Au sein de l’équipe libyenne à l’ONU, M. Dabbashi a assuré ne pas être isolé. Il a indiqué au New York Times que l’équipe diplomatique libyenne à l’ONU avait écrit une lettre appelant Mouammar Kadhafi à la démission, sans toutefois expliquer combien de personnes avaient signé le document.

L’ambassadeur libyen en Inde a déclaré mardi à l’AFP avoir lui aussi démissionné la veille à cause de la violence « massive » et « inacceptable » déployée contre des civils dans son pays, citant notamment le bombardement de manifestants par l’armée de l’air. « Ma démission est à cause de la violence massive contre des civils dans mon pays », a déclaré le diplomate, Ali Al-Issawi, dans un entretien téléphonique avec l’AFP. « Hier (lundi) ils ont commencé à utiliser des avions pour bombarder des civils qui manifestaient pacifiquement.

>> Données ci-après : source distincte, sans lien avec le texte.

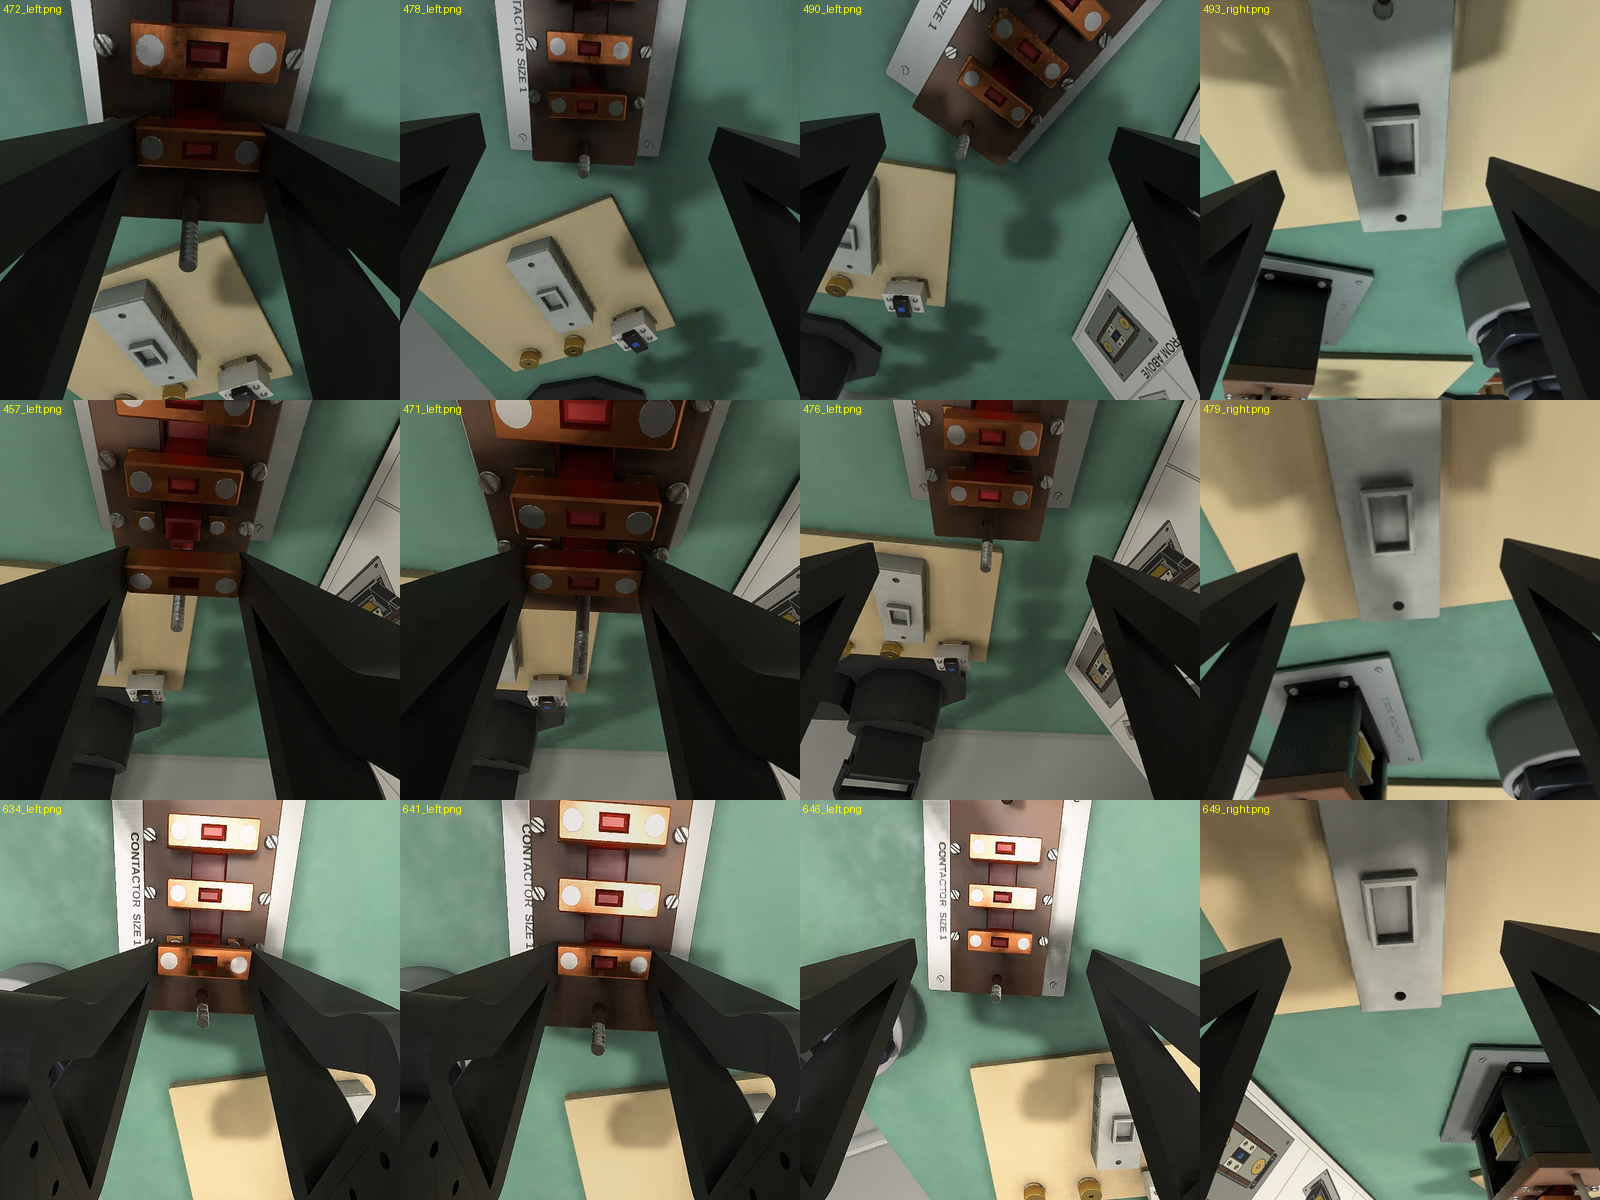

C’est inacceptable », a-t-il ajouté.

M. Al-Issawi a appelé la communauté internationale et le conseil de sécurité de l’ONU, qui doit se réunir mardi pour discuter de la crise en Libye, à imposer une zone interdite de survol en Libye. « La communauté internationale doit intervenir pour protéger les Libyens », a déclaré l’ambassadeur qui avait pris ses fonctions à New Delhi en octobre 2010. Le diplomate a considéré que le régime de Kadhafi avait perdu sa légitimité et qu’il finirait par tomber. « C’est une question de temps.